Building an App in Flutter, I wanted to use the Navigation Drawer and added a few FlatButtons.
Every FlatButton
has an onPressed()
method where I do Navigator.push()
moving to the desired page, which is working just fine.
I was wondering if this over time is filling up the memory because I am always pushing but never popping pages from the stack.
Always combining a Navigator.pop()
with a Navigator.push()
successively seems a little odd and far away from good practice.
Maybe someone can enlighten me about the proper way to do it.

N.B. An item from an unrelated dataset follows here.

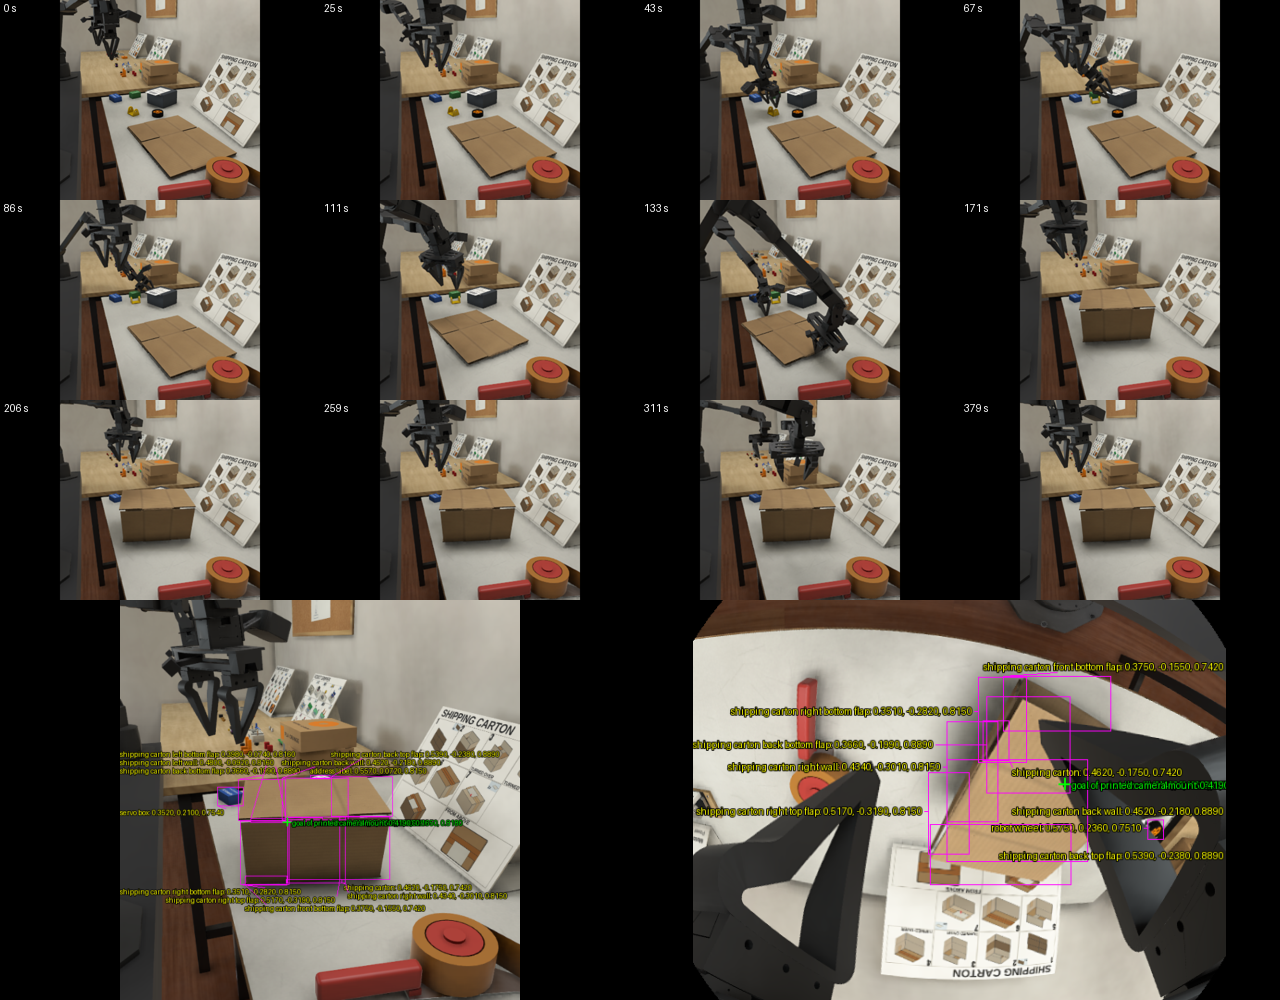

This will indeed lead to potential memory issue. To solve this problem, you can pop unneeded routes. You could also add a custom NavigatorObserver
to add a history limit.
example:
class HistoryLimit extends NavigatorObserver {
final int limit;
final history = <Route>[];
HistoryLimit([this.limit = 42]);
@override
void didReplace({Route<dynamic> newRoute, Route<dynamic> oldRoute}) {
final index = history.indexOf(oldRoute);
history[index] = newRoute;
}
@override
void didPush(Route route, Route previousRoute) {
history.add(route);
if (history.length >= limit) {
this.navigator.removeRoute(history.first);
}
}
@override
void didPop(Route route, Route previousRoute) {
history.remove(route);
}
@override
void didRemove(Route route, Route previousRoute) {
history.remove(route);
}
}
Which you use by adding it here:
MaterialApp(
navigatorObservers: [
HistoryLimit(10)
],
...
)
Use Navigator.pop()
when you want the back button to navigate to the previous route. In this case, yes, the stack keeps filling up.
There are other methods though like
that replace the current route by a new one. This way you can't use the Android back button to navigate back through each previous route.